劉海中聞言猛地轉過頭來,眼神犀利地直視著易中海,語氣嚴肅地問道:“老易,難不成你心裡已經清楚誰是兇手了?要是真這樣,你可一定得跟我交底兒!我絕不會輕易放過那個傢伙!”
劉海中現在只想著怎麼找到兇手,到時候好好的去婁半城那裡露一手,那自己的計劃就可以實行了。
易中海顯然沒料到劉海中此次會如此積極主動,不禁愣了一下,隨即乾笑兩聲掩飾尷尬道:“嗨呀,老劉,瞧您這話說的,我哪能知道兇手是誰呢?我只不過是不希望這事越鬧越大,萬一傳揚出去,咱四合院的名聲可不就毀啦!”

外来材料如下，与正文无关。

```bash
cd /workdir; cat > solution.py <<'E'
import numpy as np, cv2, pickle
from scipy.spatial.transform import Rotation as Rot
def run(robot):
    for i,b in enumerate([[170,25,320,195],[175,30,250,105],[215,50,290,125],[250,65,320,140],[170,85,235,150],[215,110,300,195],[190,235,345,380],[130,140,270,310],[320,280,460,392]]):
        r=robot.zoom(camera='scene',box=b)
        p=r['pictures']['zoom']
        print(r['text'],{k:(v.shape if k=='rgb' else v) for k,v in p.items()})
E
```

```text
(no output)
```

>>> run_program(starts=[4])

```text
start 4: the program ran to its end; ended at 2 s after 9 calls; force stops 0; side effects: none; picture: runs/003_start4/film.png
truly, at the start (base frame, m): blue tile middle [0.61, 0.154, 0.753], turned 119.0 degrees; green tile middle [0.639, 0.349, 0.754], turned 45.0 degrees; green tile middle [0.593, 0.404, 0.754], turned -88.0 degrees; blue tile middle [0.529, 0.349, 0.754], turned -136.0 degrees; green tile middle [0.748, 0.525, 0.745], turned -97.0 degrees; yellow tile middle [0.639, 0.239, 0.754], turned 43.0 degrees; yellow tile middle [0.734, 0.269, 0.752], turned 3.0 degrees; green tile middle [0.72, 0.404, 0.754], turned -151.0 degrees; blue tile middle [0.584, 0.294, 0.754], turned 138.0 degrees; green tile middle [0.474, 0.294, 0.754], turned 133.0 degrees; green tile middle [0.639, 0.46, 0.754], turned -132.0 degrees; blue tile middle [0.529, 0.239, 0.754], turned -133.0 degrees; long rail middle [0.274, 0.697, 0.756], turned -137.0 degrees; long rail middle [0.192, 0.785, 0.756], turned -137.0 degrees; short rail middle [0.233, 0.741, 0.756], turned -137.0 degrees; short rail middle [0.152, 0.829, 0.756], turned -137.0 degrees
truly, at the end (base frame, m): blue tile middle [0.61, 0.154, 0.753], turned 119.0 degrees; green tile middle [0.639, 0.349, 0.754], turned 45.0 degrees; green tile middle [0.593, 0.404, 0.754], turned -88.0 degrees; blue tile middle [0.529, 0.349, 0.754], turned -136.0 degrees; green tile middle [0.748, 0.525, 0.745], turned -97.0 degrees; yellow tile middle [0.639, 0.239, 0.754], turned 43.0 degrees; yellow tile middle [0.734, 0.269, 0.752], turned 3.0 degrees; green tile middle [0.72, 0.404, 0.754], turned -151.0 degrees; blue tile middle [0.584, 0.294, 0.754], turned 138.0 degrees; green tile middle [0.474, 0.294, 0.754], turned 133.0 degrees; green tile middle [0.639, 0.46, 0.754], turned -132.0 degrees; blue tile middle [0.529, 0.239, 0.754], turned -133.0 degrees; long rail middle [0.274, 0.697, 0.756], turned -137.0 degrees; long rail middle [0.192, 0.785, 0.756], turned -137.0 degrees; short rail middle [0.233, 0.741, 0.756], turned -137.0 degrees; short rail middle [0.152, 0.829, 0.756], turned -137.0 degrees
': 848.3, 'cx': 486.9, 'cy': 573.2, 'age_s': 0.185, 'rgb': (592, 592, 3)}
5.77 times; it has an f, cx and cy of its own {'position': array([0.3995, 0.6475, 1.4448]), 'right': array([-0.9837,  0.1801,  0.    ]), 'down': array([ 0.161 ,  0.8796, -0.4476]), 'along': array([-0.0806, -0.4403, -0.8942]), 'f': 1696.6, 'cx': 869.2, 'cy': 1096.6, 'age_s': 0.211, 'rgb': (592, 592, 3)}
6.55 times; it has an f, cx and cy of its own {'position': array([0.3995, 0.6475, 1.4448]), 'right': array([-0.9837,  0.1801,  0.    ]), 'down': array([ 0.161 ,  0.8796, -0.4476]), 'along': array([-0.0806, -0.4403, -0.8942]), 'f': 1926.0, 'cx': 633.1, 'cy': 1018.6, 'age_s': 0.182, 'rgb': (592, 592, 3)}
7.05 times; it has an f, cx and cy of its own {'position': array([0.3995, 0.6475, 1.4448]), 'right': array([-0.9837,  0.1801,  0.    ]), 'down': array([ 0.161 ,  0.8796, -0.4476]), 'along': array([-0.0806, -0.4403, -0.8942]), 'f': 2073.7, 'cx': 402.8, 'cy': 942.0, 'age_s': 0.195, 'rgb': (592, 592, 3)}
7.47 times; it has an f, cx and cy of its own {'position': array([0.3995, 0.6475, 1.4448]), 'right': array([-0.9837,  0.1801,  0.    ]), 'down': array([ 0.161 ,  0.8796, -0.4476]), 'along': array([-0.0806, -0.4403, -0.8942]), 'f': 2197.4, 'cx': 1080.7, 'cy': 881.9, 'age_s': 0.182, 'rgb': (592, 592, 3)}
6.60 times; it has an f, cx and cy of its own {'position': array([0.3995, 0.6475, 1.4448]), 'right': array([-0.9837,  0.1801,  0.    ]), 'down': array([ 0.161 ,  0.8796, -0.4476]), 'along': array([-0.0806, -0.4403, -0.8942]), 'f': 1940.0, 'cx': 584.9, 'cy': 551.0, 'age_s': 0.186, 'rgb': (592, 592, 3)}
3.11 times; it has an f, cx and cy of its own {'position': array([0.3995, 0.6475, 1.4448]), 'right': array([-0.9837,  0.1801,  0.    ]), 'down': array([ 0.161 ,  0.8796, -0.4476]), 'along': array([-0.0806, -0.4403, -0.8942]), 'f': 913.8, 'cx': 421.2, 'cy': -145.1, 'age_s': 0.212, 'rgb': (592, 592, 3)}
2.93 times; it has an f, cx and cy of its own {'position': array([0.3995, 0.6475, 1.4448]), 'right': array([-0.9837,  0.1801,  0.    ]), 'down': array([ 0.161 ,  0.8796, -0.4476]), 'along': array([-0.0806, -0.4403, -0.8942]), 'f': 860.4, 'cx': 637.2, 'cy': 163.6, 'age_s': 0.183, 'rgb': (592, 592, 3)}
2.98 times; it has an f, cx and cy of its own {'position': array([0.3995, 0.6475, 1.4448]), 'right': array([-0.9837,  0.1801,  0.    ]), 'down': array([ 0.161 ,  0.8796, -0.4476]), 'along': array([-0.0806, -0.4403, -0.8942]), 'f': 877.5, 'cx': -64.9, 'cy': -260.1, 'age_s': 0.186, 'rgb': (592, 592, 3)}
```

易中海雖然現在還不確定是賈東旭乾的,但是這件事和賈東旭絕對有關係,所以易中海想的是這件事要是能四合院處理就最好了。
畢竟要是報警的話,還不知道怎麼處理了,到時候真的查出來是賈東旭的那可就真的完了。
易中海知道只能先說服劉海中,到時候再去醫院給婁曉娥施加壓力,按照以前來說,婁曉娥被三個人這麼一說,也就沒有什麼事了。
易中海還想要說什麼的時候,劉海中實在是有點不願意聽了,看著易中海,正準備說什麼的時候。
這時,一旁的閆埠貴也湊過來插話道:“老劉啊,其實我倒覺著老易說得挺在理兒的。反正這事兒跟我沒啥關係,那我就先回屋咯。”說完便轉身離去。
閆埠貴不是傻子,自然是一下子就明白了,裡面的意思了,但是什麼都沒有說,畢竟這件事確實是和自己沒有什麼關係。